Let us assume we have a dataset with one catigorical variable, which is represented in R as a factor. I am performing crossvalidation to assess models, for which I need to perform stratified sampling of the data based on the target class.
In some of the folds for that factor, one or more levels do not occur, because those levels are rare, and therefore the prediction fails a lot of time when the out-of-bag data set is produced in the prediction phase, the models complain that new levels are generated.
Previously I have by force assigned empty levels in the resulting models and tried to make sure that the factors and the corresponding automatically assigned numeric values match-up.
Please keep in mind the perspective from which I want to perform the experiments which is as follows.
Condition: I am interested on comparative classifier performance evaluation using benchmark datasets, and not to create a model to use it in actual prediction of data.
Question1: How this can be handled.
I am aware that we should possibly bin these kind of rare labels together, or group very rare labels as "others" based on the domain knowledge of the data or from the analysis. Shall this be done to benchmark datasets? The datasets in question are multi-label datasets used in the context of Label Powerset method . Although, I have observed this identical problem when cross-validating some other multi-class real life datasets to, but those could be binned and manipulated.

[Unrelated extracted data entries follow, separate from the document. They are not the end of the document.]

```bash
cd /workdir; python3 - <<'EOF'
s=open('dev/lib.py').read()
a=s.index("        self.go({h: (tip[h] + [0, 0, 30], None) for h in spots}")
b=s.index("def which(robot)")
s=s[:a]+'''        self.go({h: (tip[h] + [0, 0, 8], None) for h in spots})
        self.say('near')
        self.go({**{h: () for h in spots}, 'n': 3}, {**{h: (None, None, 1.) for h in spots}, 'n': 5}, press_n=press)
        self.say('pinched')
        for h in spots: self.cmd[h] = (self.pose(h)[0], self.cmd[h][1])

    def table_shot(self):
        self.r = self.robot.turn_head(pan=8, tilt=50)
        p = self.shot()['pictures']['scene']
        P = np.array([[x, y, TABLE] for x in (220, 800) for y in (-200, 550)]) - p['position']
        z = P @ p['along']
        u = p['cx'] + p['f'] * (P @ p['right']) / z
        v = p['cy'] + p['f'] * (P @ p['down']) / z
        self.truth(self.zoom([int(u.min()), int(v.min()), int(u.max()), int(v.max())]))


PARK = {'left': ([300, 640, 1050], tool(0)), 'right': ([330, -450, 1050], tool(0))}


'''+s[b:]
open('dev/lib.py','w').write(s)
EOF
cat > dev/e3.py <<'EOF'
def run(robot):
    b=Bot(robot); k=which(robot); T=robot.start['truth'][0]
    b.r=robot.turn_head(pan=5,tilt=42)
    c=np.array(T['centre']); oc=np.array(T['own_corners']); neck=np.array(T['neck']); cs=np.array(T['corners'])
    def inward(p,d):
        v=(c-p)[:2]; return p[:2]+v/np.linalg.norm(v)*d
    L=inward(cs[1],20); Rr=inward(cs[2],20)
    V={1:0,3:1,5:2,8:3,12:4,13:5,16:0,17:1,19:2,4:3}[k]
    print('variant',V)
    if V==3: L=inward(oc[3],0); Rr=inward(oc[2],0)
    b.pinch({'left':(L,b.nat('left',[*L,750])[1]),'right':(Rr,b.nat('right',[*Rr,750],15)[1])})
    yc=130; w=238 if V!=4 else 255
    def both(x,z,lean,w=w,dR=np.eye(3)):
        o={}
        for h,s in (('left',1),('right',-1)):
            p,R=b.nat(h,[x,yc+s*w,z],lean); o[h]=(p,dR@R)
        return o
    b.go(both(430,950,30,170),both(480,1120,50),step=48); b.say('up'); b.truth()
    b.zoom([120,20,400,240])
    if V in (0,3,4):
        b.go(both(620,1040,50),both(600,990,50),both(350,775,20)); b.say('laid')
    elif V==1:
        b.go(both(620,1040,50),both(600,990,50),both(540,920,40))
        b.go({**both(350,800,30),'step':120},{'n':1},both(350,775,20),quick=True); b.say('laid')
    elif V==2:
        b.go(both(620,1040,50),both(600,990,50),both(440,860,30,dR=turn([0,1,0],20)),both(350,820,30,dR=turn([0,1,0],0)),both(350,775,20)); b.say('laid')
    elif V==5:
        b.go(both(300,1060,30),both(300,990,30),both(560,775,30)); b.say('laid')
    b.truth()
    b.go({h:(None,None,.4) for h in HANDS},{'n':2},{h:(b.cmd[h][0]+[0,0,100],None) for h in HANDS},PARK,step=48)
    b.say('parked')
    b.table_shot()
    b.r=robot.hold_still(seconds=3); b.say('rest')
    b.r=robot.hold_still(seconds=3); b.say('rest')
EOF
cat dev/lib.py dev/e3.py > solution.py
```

Question2: When doing a classifier evaluation, shall I modify these standard benchmark datasets and somehow get rid of the rare labels, so that they do not interfere as mentioned above? Although, if using the same modified dataset when comparing a series of classifier types should be okay and comparable, I would like to know what other opinions others have on this.
In literature, either
- just trained using a train set and produced a result on the test set
- used test set as validation set, and no test set. Then reported both train/test scores.
- manually created folds, and used that single fold division to train a classifier multiple times and take the mean stats.
Question3: From the perspective of comparative classifier performance, how can I use the separated train and test sets (which does not have the problems with factor levels) to estimate regularized performance? For example, although does not make sense from the point of view of testing on new data, but, will using the test data as the validation dataset do any good?